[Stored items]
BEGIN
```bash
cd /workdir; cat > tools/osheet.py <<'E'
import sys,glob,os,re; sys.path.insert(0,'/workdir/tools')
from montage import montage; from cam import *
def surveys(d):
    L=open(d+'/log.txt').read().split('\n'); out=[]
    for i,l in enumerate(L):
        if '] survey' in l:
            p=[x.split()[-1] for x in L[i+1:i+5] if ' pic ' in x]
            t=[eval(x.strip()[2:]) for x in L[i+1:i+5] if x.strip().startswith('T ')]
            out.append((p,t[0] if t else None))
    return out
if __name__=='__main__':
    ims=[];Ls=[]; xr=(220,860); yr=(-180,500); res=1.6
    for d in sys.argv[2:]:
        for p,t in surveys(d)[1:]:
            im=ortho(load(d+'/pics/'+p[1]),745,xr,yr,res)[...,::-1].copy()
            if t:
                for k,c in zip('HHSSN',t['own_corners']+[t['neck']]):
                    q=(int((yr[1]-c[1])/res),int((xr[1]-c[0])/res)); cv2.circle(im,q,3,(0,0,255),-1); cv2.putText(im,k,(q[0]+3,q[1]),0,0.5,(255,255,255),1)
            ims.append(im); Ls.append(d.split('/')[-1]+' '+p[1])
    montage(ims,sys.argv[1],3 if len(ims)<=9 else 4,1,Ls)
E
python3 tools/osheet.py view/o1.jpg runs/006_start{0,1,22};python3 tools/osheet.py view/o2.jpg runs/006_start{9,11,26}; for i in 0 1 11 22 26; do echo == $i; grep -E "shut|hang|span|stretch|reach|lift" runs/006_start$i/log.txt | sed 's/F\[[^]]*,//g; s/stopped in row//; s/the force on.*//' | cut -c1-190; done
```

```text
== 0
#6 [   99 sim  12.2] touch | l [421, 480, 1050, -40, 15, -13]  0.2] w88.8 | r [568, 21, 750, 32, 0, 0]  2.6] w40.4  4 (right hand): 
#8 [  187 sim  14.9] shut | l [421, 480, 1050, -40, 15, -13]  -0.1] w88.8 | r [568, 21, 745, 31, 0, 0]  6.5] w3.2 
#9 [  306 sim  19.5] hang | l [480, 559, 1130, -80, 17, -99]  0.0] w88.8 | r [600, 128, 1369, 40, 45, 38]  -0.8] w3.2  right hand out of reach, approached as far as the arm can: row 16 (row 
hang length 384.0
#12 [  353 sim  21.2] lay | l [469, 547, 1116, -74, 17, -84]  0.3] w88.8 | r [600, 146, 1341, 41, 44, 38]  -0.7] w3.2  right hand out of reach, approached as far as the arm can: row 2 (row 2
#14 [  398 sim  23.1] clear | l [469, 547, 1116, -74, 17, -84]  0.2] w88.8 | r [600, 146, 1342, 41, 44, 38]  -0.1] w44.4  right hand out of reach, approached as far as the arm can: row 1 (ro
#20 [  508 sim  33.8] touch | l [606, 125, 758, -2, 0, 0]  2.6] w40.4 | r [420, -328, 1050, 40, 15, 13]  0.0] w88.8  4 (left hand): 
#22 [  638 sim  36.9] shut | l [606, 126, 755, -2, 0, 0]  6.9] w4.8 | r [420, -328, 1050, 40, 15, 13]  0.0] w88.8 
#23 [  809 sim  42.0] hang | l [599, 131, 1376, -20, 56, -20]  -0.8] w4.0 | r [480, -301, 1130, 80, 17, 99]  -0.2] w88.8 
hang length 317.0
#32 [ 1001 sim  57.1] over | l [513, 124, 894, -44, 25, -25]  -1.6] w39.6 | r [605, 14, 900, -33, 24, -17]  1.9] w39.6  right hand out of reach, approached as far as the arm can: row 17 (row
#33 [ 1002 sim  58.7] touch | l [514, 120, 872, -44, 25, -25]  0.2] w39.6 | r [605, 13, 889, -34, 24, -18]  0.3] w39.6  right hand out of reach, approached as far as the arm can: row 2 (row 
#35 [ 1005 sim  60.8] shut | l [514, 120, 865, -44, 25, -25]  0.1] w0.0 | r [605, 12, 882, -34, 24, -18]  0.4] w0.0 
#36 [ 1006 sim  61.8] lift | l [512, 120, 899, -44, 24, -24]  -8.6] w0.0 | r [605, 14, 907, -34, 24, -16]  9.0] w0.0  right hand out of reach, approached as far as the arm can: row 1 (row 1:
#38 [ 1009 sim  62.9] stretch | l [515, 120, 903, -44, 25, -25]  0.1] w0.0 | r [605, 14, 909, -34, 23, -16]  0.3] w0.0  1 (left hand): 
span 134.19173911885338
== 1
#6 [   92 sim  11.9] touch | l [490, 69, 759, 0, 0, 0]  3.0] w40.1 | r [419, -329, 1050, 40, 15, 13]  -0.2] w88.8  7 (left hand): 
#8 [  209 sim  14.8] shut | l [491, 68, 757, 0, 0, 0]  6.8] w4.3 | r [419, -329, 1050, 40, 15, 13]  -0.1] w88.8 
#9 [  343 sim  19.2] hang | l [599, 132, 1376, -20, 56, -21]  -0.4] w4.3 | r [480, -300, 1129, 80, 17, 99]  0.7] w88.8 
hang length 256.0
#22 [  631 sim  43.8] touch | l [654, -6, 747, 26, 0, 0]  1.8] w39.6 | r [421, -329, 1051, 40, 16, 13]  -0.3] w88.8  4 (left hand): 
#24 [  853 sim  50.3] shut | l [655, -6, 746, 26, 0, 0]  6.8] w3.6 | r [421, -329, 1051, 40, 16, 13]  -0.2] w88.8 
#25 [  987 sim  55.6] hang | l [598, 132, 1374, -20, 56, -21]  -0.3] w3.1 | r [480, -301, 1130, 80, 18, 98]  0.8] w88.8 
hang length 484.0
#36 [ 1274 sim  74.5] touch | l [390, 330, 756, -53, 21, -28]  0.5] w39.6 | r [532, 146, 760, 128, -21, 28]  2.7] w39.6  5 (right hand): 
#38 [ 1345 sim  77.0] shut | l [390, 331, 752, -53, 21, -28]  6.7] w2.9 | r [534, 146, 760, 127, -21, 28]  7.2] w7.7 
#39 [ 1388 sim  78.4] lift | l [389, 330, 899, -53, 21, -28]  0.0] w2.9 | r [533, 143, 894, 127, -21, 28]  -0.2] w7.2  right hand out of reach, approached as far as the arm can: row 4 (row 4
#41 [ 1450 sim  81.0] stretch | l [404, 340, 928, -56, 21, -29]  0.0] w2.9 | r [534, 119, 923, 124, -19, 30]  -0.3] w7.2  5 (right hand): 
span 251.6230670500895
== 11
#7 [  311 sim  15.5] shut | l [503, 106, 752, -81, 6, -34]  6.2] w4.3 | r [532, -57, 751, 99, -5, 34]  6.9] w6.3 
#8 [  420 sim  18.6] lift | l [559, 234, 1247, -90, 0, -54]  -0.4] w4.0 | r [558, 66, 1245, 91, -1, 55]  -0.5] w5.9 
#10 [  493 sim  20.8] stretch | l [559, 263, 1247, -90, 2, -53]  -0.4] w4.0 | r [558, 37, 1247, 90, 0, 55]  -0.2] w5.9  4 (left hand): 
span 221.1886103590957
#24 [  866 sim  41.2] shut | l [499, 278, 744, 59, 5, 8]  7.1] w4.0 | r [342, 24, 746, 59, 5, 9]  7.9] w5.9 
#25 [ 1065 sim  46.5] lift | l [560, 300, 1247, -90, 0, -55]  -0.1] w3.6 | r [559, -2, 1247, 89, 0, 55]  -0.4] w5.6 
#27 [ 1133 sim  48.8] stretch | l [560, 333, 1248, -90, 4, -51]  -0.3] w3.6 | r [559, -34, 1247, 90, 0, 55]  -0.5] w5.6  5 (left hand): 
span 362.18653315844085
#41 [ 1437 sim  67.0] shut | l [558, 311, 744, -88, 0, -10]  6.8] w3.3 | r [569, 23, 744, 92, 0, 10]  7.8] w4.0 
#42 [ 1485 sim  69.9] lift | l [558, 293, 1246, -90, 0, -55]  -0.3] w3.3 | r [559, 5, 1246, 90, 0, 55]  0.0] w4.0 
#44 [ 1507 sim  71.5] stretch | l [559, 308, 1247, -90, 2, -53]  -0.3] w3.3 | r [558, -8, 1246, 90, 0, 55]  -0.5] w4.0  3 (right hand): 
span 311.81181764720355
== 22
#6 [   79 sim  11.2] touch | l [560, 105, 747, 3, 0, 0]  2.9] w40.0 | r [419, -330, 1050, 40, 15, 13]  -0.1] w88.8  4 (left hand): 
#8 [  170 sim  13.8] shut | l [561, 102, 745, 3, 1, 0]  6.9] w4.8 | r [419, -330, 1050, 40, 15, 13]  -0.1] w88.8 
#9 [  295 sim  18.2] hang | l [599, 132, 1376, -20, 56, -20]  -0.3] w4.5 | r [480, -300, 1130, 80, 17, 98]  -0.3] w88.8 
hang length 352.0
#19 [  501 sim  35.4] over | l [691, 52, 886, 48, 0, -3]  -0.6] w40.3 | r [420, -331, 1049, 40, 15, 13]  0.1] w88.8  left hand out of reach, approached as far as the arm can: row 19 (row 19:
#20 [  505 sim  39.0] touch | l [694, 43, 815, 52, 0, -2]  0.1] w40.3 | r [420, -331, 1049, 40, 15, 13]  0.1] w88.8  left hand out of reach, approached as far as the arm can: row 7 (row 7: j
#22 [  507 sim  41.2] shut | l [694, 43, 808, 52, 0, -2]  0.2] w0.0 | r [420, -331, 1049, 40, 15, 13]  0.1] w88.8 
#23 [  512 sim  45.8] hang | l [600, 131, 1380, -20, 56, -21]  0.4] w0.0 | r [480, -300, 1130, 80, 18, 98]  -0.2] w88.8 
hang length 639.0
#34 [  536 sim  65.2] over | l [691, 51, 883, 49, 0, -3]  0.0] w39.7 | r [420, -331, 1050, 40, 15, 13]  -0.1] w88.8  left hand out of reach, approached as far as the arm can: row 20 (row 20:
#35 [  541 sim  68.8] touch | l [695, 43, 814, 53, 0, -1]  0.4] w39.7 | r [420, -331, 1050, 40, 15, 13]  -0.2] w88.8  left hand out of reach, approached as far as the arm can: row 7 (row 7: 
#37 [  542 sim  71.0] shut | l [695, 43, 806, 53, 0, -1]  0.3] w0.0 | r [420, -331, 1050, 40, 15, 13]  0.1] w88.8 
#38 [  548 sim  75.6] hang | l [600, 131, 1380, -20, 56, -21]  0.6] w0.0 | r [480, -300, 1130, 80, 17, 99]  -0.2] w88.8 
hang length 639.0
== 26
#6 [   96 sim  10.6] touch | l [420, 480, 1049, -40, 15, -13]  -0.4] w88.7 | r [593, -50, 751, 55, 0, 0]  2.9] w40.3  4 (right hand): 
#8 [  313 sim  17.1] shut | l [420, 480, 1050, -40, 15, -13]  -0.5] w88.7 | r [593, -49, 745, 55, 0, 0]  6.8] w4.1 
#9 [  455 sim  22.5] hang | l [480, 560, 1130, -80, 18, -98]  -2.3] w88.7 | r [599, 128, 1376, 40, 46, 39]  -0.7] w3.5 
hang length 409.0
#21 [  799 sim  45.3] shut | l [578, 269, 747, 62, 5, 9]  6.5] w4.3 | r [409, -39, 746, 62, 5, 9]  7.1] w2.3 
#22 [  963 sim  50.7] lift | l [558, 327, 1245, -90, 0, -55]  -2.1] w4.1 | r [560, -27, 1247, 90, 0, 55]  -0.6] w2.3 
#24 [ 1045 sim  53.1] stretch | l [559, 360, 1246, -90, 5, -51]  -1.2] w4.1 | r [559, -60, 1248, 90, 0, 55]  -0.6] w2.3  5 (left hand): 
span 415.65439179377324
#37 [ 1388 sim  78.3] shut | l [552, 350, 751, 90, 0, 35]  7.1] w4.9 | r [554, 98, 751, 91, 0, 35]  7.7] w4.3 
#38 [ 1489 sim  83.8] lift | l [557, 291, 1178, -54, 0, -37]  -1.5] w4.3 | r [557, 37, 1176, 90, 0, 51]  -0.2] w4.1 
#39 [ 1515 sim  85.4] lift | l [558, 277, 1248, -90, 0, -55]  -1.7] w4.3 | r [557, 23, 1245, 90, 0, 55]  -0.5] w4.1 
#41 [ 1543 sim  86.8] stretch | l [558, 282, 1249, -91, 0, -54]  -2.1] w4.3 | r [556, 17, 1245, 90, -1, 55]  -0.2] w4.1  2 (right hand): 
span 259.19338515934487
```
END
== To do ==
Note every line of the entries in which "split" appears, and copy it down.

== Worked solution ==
    L=open(d+'/log.txt').read().split('\n'); out=[]
            p=[x.split()[-1] for x in L[i+1:i+5] if ' pic ' in x]
            ims.append(im); Ls.append(d.split('/')[-1]+' '+p[1])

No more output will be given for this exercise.